Serious adverse events, of course, in this de-escalation trail toxicity is as important as efficacy. We saw one case of stage one endometrial cancer with tamoxifen, one case each of deep vein thrombosis and one case of pulmonary emboli in the placebo arm; no difference on either neoplasia or coronary disease; one death on tamoxifen, two deaths on placebo. If we compare these findings with the NSABP-P1 prevention trial with a dose of 20mg per day we would expect 2.7 endometrial cancers on tamoxifen and 2.4 DVT or pulmonary emboli.

So patient reported outcomes are as important as efficacy here. We carefully assessed the frequency and intensity of hot flushes which is the most frequent side effect of tamoxifen using a semi-annual questionnaire self-reported by the women using the method developed by Loprinzi and co-authors. There is a slight, borderline significant, increase in the number of hot flushes per day, less than one hot flush extra on tamoxifen. Whereas if we multiply the frequency by the intensity there was no significant difference between the two arms. Perhaps more importantly, vaginal dryness or pain during intercourse was not affected by the use of tamoxifen and likewise musculoskeletal pain or arthralgia, which are the most important side effects of aromatase inhibitors, were not increased by the tamoxifen.

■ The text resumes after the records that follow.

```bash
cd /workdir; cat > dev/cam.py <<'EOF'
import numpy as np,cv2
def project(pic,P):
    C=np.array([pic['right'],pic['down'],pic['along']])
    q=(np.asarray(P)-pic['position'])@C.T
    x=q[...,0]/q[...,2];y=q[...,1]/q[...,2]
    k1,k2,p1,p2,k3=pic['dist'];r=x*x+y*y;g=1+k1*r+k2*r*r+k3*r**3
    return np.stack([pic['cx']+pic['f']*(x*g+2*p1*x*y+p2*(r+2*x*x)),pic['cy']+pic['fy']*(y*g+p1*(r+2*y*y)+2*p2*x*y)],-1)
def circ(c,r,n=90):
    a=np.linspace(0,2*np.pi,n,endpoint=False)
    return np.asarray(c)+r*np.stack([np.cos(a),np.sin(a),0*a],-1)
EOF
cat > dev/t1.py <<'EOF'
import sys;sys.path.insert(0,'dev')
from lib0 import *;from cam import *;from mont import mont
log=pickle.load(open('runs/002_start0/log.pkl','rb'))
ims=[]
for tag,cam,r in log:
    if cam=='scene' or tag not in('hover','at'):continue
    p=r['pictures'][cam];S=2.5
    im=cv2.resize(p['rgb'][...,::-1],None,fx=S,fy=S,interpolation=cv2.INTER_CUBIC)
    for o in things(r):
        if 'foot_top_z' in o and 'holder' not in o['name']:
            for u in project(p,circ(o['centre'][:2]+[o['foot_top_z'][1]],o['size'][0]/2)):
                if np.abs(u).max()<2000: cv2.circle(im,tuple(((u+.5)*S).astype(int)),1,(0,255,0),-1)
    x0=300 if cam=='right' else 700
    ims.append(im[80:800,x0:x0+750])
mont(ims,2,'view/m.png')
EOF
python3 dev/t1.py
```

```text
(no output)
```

So, I want to conclude by saying that we have shown that 5mg/day for three years can halve the recurrence of breast interepithelial neoplasia in line with the effect noted with 20mg per day or even slightly better in the NSABP B-24 trial. Low dose tamoxifen decreased contralateral breast cancer by 75%, suggesting a strong preventive potential. The rate of endometrial cancer and DVT on 5mg was no different from placebo and two times lower than 20mg. The menopausal symptoms were not worsened except for a borderline effect on hot flushes.

We think our results have external validity, given the pragmatic nature of the trial and the easy accessibility of the drug and are therefore generalizable. Because the 5mg tablets are not available in the market you can either cut the 10mg tablet or use a 10mg every other day which is applicable in clinical practice from tomorrow. The study was supported by the government, the Italian Ministry of Health and two charities – the Italian Association for Cancer Research and the Italian League Against Cancer. We are indebted to these supporters for their continuous support through non-profit trials for fair, equitable and affordable medicine. Thank you for your attention.